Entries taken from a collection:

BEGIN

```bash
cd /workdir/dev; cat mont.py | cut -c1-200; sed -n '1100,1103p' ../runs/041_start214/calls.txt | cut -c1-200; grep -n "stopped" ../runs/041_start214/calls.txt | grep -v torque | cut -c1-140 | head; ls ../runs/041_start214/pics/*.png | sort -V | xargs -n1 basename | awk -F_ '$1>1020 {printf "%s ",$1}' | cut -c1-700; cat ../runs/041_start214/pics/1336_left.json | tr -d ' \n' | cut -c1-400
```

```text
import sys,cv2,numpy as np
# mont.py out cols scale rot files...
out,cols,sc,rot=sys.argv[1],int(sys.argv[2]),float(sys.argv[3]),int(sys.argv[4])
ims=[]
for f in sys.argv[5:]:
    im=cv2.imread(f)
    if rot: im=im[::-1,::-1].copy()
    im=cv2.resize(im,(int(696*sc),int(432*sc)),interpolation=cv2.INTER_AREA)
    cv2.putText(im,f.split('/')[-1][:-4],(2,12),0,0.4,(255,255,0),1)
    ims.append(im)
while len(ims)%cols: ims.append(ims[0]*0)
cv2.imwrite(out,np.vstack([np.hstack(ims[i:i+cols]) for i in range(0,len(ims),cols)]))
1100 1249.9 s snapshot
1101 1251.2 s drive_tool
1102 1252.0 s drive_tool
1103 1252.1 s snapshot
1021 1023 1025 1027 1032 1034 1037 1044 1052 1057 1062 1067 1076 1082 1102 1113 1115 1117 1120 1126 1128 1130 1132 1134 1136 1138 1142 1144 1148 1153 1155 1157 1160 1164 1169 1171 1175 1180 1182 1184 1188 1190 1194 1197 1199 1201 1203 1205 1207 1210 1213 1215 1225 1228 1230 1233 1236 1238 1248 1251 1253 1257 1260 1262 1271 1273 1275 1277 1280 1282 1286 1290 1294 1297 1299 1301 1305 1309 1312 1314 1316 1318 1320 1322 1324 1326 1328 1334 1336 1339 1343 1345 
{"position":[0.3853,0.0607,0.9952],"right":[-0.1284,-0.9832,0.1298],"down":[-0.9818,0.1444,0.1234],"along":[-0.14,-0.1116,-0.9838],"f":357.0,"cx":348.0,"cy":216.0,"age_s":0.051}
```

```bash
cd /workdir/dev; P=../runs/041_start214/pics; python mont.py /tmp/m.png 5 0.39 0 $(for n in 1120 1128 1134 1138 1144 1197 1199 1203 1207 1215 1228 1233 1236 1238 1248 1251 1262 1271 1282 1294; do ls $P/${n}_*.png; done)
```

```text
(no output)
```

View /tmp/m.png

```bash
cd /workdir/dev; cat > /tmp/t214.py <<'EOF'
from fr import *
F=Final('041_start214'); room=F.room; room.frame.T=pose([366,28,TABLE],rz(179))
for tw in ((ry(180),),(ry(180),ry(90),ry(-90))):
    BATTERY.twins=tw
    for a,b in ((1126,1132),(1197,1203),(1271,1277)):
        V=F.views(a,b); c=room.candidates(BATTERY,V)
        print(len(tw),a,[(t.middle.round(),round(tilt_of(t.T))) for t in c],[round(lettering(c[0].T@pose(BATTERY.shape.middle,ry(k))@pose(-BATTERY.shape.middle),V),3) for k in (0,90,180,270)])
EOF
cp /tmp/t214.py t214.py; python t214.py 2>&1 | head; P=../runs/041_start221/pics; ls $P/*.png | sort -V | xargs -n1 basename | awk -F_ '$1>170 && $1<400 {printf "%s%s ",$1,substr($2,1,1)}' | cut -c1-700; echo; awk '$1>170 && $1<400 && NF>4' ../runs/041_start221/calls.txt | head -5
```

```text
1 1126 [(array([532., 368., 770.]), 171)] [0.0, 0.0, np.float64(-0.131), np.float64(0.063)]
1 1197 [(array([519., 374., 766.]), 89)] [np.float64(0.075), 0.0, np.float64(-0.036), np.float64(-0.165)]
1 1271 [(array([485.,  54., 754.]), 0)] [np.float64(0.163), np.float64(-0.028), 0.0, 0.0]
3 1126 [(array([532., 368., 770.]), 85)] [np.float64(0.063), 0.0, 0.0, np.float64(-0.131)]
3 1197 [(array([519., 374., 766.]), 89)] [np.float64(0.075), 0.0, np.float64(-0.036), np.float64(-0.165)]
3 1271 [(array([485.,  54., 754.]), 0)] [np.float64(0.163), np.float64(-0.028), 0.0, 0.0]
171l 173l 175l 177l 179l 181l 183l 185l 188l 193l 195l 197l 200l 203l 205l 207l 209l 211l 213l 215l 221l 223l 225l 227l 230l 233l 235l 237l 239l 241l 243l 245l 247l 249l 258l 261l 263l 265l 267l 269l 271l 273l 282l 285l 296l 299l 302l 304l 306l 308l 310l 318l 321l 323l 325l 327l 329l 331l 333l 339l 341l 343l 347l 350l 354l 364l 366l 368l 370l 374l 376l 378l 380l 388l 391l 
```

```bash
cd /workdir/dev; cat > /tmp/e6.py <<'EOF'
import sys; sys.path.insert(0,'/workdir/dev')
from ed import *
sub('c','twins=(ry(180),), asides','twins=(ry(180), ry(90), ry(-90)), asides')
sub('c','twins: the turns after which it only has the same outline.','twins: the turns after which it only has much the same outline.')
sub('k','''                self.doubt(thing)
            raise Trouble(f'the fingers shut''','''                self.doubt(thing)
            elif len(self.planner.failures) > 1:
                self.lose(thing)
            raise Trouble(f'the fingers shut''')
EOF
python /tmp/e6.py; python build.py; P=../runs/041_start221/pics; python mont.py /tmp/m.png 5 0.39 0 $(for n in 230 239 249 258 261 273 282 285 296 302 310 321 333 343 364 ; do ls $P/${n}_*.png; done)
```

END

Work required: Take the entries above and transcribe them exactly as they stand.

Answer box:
```bash
cd /workdir/dev; cat mont.py | cut -c1-200; sed -n '1100,1103p' ../runs/041_start214/calls.txt | cut -c1-200; grep -n "stopped" ../runs/041_start214/calls.txt | grep -v torque | cut -c1-140 | head; ls ../runs/041_start214/pics/*.png | sort -V | xargs -n1 basename | awk -F_ '$1>1020 {printf "%s ",$1}' | cut -c1-700; cat ../runs/041_start214/pics/1336_left.json | tr -d ' \n' | cut -c1-400
```

```text
import sys,cv2,numpy as np
# mont.py out cols scale rot files...
out,cols,sc,rot=sys.argv[1],int(sys.argv[2]),float(sys.argv[3]),int(sys.argv[4])
ims=[]
for f in sys.argv[5:]:
    im=cv2.imread(f)
    if rot: im=im[::-1,::-1].copy()
    im=cv2.resize(im,(int(696*sc),int(432*sc)),interpolation=cv2.INTER_AREA)
    cv2.putText(im,f.split('/')[-1][:-4],(2,12),0,0.4,(255,255,0),1)
    ims.append(im)
while len(ims)%cols: ims.append(ims[0]*0)
cv2.imwrite(out,np.vstack([np.hstack(ims[i:i+cols]) for i in range(0,len(ims),cols)]))
1100 1249.9 s snapshot
1101 1251.2 s drive_tool
1102 1252.0 s drive_tool
1103 1252.1 s snapshot
1021 1023 1025 1027 1032 1034 1037 1044 1052 1057 1062 1067 1076 1082 1102 1113 1115 1117 1120 1126 1128 1130 1132 1134 1136 1138 1142 1144 1148 1153 1155 1157 1160 1164 1169 1171 1175 1180 1182 1184 1188 1190 1194 1197 1199 1201 1203 1205 1207 1210 1213 1215 1225 1228 1230 1233 1236 1238 1248 1251 1253 1257 1260 1262 1271 1273 1275 1277 1280 1282 1286 1290 1294 1297 1299 1301 1305 1309 1312 1314 1316 1318 1320 1322 1324 1326 1328 1334 1336 1339 1343 1345 
{"position":[0.3853,0.0607,0.9952],"right":[-0.1284,-0.9832,0.1298],"down":[-0.9818,0.1444,0.1234],"along":[-0.14,-0.1116,-0.9838],"f":357.0,"cx":348.0,"cy":216.0,"age_s":0.051}
```

```bash
cd /workdir/dev; P=../runs/041_start214/pics; python mont.py /tmp/m.png 5 0.39 0 $(for n in 1120 1128 1134 1138 1144 1197 1199 1203 1207 1215 1228 1233 1236 1238 1248 1251 1262 1271 1282 1294; do ls $P/${n}_*.png; done)
```

```text
(no output)
```

View /tmp/m.png

```bash
cd /workdir/dev; cat > /tmp/t214.py <<'EOF'
from fr import *
F=Final('041_start214'); room=F.room; room.frame.T=pose([366,28,TABLE],rz(179))
for tw in ((ry(180),),(ry(180),ry(90),ry(-90))):
    BATTERY.twins=tw
    for a,b in ((1126,1132),(1197,1203),(1271,1277)):
        V=F.views(a,b); c=room.candidates(BATTERY,V)
        print(len(tw),a,[(t.middle.round(),round(tilt_of(t.T))) for t in c],[round(lettering(c[0].T@pose(BATTERY.shape.middle,ry(k))@pose(-BATTERY.shape.middle),V),3) for k in (0,90,180,270)])
EOF
cp /tmp/t214.py t214.py; python t214.py 2>&1 | head; P=../runs/041_start221/pics; ls $P/*.png | sort -V | xargs -n1 basename | awk -F_ '$1>170 && $1<400 {printf "%s%s ",$1,substr($2,1,1)}' | cut -c1-700; echo; awk '$1>170 && $1<400 && NF>4' ../runs/041_start221/calls.txt | head -5
```

```text
1 1126 [(array([532., 368., 770.]), 171)] [0.0, 0.0, np.float64(-0.131), np.float64(0.063)]
1 1197 [(array([519., 374., 766.]), 89)] [np.float64(0.075), 0.0, np.float64(-0.036), np.float64(-0.165)]
1 1271 [(array([485.,  54., 754.]), 0)] [np.float64(0.163), np.float64(-0.028), 0.0, 0.0]
3 1126 [(array([532., 368., 770.]), 85)] [np.float64(0.063), 0.0, 0.0, np.float64(-0.131)]
3 1197 [(array([519., 374., 766.]), 89)] [np.float64(0.075), 0.0, np.float64(-0.036), np.float64(-0.165)]
3 1271 [(array([485.,  54., 754.]), 0)] [np.float64(0.163), np.float64(-0.028), 0.0, 0.0]
171l 173l 175l 177l 179l 181l 183l 185l 188l 193l 195l 197l 200l 203l 205l 207l 209l 211l 213l 215l 221l 223l 225l 227l 230l 233l 235l 237l 239l 241l 243l 245l 247l 249l 258l 261l 263l 265l 267l 269l 271l 273l 282l 285l 296l 299l 302l 304l 306l 308l 310l 318l 321l 323l 325l 327l 329l 331l 333l 339l 341l 343l 347l 350l 354l 364l 366l 368l 370l 374l 376l 378l 380l 388l 391l 
```

```bash
cd /workdir/dev; cat > /tmp/e6.py <<'EOF'
import sys; sys.path.insert(0,'/workdir/dev')
from ed import *
sub('c','twins=(ry(180),), asides','twins=(ry(180), ry(90), ry(-90)), asides')
sub('c','twins: the turns after which it only has the same outline.','twins: the turns after which it only has much the same outline.')
sub('k','''                self.doubt(thing)
            raise Trouble(f'the fingers shut''','''                self.doubt(thing)
            elif len(self.planner.failures) > 1:
                self.lose(thing)
            raise Trouble(f'the fingers shut''')
EOF
python /tmp/e6.py; python build.py; P=../runs/041_start221/pics; python mont.py /tmp/m.png 5 0.39 0 $(for n in 230 239 249 258 261 273 282 285 296 302 310 321 333 343 364 ; do ls $P/${n}_*.png; done)
```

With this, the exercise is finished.